裴墨闻脸色稍缓,南倾烟吐出下一句:“看着不像会约人。”
尤其是约刚认识不久的女人,毕竟满打满算,两人现在认识也不过才一周。
若是让裴墨闻那几个损友知道,只怕要大跌眼镜。
已经觉得自己逐渐习惯的白机长冷不防又被扎了一箭。
他迈开长腿,冷脸道:“跟上。”
云城一家环境清幽的酒吧内。
一对长相极好的男女相对而坐,正是南倾烟和裴墨闻。
裴墨闻默不作声喝下第六杯酒时,南倾烟看着自己面前一口未动的酒杯打了个哈欠:“白机长,你要是没什么话说,我就先回去了,酒量不佳陪不了你,抱歉!”
一开始会答应这场邀请也只是因为裴墨闻那天帮了她,陪坐这么久已经足够表达她感谢的心意了。
裴墨闻抬眸,静静凝视着南倾烟,终于说出第一句话:“你是不是也觉得我挺混蛋的?”
南倾烟愣了下才反应过来,他说的是今天下午跟齐思云的对话。
默然片刻,南倾烟摇头,冷凝的勾唇:“不,还有比你更混蛋的。”
是五年后的你。
裴墨闻自然不懂南倾烟的未尽之语,或许是酒精的作用,寡言的他比平时多了些倾诉欲。
“当初,我觉得自己确实该谈一场恋爱,所以答应了齐思云,后来又觉得她想要的太多,我给不了,然后毫不犹豫地答应分手。”

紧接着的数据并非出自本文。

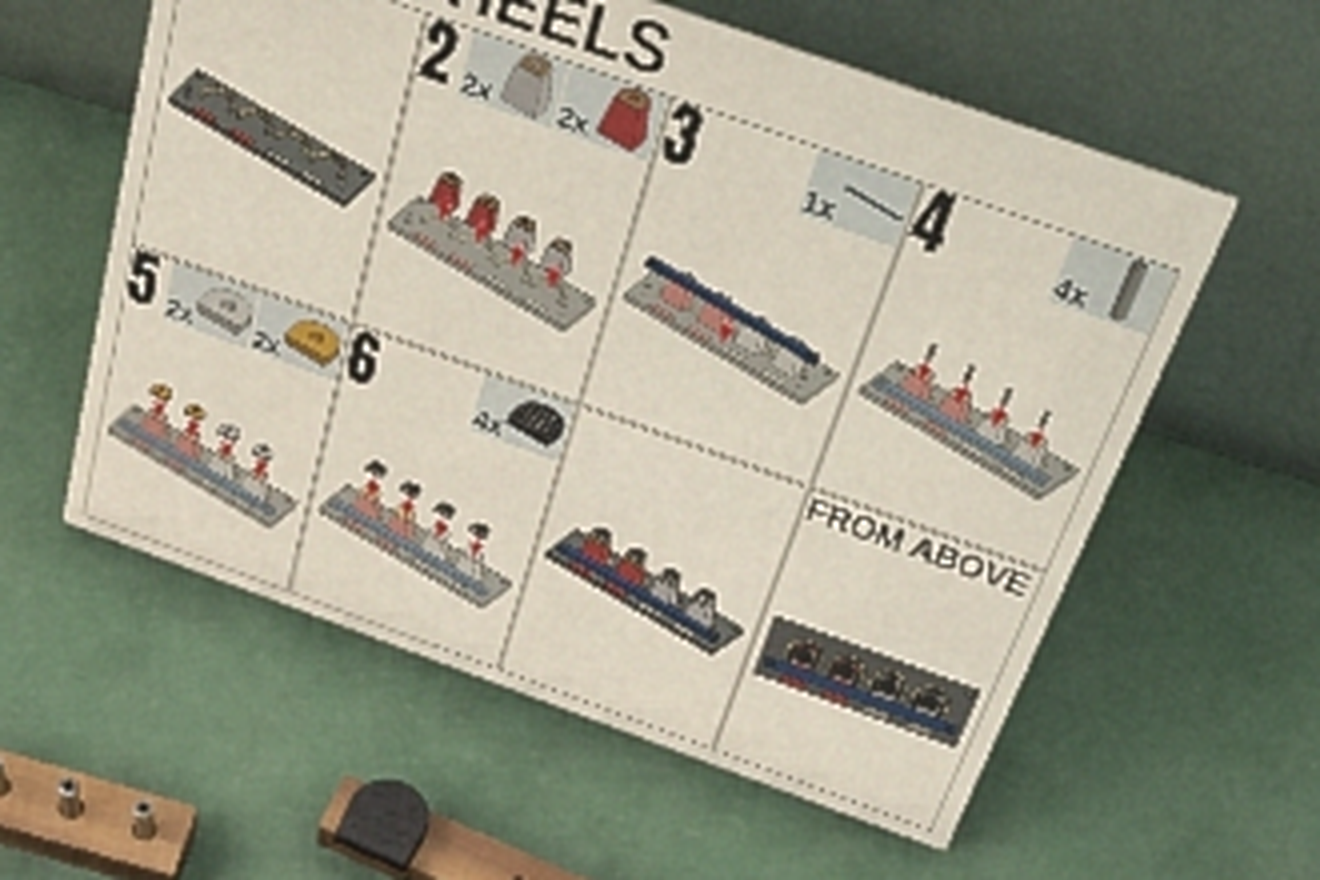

南倾烟想到前世的自己,所以是因为自己小心翼翼,不敢要求得太多,才被裴墨闻选中成为结婚对象应付母亲的吗?
她眼中冷意更甚:“白机长倒是人间清醒。”
裴墨闻听出她的讽刺,并没反驳,他凑近南倾烟:“你也是。”
南倾烟知晓裴墨闻是在说自己那天对素如兰的态度。
两人对视半晌,南倾烟勾唇:“你想说,我也是个混蛋?”
毕竟在外人眼里,素如兰不管做的再不对,始终也是给了她生命的母亲。
裴墨闻失笑:“不,我是真心的在夸你。”
南倾烟嗤笑一声,漫不经心地端起自己面前的酒杯摇晃着里面晶莹澄澈的液体,不置可否。
裴墨闻看着那张精致完美的冷艳脸庞,鬼使神差道:“南倾烟,你相信吗?在认识你之前,我就在梦里见过你,但除了这张一模一样的脸,你和我梦里那个人毫无相似之处。”